Le monete da 5 lire in argento furono coniate dal 1861 al 1878, complessivamente, in 69.009.287 pezzi, per un totale di 345.046.435 lire, compresi i 5.555 pezzi coniati a Torino nel 1866 con altra data ed esclusi i pezzi del 1870 per Roma, di cui non si conosce il quantitativo. Più precisamente: 21.472 pezzi del 1° tipo, per un totale di 107.360 lire, e 68.987.815 del 2° tipo, per un totale di 344.939.075 lire [Carboneri 1915b, pp. 876-882, tabb. B, B1; Simonetti III, pp. 17, 65, nota 5].

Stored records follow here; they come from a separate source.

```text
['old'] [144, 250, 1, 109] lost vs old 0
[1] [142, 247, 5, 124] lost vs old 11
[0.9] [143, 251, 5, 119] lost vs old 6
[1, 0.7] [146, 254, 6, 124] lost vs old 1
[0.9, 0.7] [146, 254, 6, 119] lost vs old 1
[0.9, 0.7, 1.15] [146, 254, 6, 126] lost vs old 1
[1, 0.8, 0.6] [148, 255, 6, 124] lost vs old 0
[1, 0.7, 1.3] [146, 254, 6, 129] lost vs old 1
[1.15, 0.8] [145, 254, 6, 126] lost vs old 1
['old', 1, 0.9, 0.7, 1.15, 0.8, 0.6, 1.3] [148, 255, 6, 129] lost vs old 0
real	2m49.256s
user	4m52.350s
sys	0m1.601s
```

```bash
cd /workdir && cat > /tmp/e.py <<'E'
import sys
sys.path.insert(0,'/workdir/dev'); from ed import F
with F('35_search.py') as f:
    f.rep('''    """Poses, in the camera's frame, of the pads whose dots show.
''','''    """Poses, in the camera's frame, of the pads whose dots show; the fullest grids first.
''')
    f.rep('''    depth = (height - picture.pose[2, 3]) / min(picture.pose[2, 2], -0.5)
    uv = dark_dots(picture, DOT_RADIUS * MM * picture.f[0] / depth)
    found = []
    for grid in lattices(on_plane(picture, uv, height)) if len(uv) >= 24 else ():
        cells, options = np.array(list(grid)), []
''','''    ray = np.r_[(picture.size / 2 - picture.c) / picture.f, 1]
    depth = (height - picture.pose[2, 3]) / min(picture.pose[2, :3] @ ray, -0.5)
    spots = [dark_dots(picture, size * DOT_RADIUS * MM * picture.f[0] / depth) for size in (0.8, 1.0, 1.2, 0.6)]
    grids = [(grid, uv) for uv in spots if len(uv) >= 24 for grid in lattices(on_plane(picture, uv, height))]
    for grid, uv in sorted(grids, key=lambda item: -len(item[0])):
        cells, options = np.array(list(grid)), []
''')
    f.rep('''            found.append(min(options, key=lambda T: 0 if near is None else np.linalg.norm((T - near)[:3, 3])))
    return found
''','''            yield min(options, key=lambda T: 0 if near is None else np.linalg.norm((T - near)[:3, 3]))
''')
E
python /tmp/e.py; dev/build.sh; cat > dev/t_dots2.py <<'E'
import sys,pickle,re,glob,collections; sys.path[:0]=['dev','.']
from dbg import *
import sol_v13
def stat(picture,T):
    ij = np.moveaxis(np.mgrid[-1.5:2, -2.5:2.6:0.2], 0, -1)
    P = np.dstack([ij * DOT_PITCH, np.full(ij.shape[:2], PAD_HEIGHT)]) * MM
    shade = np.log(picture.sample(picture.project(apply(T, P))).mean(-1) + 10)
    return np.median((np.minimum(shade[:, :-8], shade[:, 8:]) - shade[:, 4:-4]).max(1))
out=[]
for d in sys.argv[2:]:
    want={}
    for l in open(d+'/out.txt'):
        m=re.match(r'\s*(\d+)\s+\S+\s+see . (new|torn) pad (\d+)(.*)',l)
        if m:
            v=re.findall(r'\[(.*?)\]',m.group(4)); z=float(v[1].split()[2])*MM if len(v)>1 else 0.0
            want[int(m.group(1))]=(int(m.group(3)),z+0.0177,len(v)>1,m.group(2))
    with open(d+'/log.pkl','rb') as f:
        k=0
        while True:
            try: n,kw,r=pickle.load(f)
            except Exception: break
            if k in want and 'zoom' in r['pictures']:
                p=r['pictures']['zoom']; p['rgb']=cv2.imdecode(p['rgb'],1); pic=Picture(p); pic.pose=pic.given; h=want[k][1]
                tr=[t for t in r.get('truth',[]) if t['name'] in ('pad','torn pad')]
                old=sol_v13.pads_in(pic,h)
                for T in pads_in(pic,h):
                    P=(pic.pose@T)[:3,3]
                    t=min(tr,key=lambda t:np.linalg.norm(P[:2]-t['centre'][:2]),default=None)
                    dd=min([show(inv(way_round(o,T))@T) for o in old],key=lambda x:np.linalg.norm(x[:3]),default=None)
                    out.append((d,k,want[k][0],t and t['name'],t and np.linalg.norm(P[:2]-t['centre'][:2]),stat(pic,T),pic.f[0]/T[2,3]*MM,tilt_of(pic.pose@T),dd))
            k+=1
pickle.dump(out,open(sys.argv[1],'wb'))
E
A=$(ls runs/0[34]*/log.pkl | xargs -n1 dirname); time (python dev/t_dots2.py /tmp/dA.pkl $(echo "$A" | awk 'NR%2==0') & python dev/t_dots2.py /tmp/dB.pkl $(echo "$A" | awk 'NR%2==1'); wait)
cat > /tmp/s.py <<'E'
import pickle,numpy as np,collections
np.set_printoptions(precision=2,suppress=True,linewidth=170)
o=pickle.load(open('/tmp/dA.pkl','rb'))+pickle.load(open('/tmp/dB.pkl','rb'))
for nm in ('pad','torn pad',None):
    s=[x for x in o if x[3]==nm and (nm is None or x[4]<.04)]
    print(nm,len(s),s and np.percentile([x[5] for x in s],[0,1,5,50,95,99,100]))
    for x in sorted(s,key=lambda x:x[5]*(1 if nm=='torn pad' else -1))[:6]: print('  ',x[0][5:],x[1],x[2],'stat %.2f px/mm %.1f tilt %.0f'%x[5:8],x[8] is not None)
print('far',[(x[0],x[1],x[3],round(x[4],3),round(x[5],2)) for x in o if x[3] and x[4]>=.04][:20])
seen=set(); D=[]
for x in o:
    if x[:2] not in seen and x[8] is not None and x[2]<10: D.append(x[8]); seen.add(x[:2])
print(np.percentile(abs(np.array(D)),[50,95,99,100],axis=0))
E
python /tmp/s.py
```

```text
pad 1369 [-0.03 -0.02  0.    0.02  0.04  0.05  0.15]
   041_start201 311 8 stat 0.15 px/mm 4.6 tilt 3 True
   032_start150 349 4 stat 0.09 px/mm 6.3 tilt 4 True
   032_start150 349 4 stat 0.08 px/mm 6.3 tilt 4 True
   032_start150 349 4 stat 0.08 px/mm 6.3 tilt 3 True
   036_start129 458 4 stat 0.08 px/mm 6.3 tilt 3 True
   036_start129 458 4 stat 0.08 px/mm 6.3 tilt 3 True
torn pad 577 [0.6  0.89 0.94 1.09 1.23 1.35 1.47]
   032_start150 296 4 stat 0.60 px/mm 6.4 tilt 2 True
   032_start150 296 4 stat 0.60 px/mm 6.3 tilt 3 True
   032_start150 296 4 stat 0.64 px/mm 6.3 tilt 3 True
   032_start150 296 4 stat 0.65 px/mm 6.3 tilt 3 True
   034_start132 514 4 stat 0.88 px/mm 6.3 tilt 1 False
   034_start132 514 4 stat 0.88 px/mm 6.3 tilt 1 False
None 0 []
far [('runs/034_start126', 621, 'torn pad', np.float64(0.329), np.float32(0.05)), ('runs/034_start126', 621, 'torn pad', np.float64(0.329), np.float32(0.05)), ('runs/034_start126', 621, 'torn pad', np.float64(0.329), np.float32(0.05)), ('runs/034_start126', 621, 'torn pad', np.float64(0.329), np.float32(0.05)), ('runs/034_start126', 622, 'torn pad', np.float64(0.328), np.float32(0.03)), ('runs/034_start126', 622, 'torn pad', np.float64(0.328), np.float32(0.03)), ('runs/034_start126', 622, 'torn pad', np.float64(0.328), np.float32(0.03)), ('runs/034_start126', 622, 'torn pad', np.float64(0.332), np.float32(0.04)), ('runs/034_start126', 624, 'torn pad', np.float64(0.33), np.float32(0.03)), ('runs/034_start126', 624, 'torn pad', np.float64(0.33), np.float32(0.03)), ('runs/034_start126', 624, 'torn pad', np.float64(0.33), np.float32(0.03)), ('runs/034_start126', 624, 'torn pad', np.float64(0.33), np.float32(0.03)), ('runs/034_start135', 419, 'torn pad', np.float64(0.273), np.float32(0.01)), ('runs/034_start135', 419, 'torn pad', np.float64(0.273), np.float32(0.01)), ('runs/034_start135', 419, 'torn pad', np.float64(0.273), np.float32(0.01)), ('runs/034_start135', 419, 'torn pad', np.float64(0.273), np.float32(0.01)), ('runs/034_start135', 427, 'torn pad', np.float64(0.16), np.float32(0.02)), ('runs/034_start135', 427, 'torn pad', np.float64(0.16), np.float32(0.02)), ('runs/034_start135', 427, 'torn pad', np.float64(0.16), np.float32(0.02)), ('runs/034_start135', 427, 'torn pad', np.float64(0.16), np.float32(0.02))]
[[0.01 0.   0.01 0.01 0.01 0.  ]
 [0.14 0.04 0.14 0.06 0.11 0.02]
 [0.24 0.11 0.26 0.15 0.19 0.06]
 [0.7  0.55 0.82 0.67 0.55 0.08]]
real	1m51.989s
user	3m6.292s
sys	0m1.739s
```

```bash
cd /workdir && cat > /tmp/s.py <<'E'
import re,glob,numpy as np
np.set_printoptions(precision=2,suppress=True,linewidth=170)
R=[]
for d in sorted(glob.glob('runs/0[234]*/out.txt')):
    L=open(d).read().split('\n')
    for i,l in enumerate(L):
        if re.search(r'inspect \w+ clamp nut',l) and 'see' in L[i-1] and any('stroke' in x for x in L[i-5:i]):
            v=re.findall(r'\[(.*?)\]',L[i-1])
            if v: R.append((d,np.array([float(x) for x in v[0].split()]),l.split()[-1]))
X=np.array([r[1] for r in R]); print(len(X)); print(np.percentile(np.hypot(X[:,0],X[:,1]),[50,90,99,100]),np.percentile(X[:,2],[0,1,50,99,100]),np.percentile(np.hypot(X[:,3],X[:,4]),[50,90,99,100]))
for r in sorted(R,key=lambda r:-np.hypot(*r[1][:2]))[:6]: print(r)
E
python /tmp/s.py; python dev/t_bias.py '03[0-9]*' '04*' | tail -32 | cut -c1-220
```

Tra le monete aventi la legenda del contorno composta dai tre motti fert, in incuso tra nodi e rosette, se ne possono trovare alcune in cui, seppur raramente, per la consunzione, deformazione o rottura, dovuta all'usura delle lettere f, e, r e t poste in incuso sulla ghiera, uno, due o tutti i tre motti si presentano alterati in fekt, fent, fept, feri, ffkt, ffrt, fih, fikt, fkrt, iiki o iirt. Più frequentemente, invece, può capitare che, per l'errata disposizione della ghiera, vi siano delle monete che presentano la legenda del contorno impressa al contrario, ossia quando i tre motti fert appaiono capovolti rispetto alla faccia del dritto.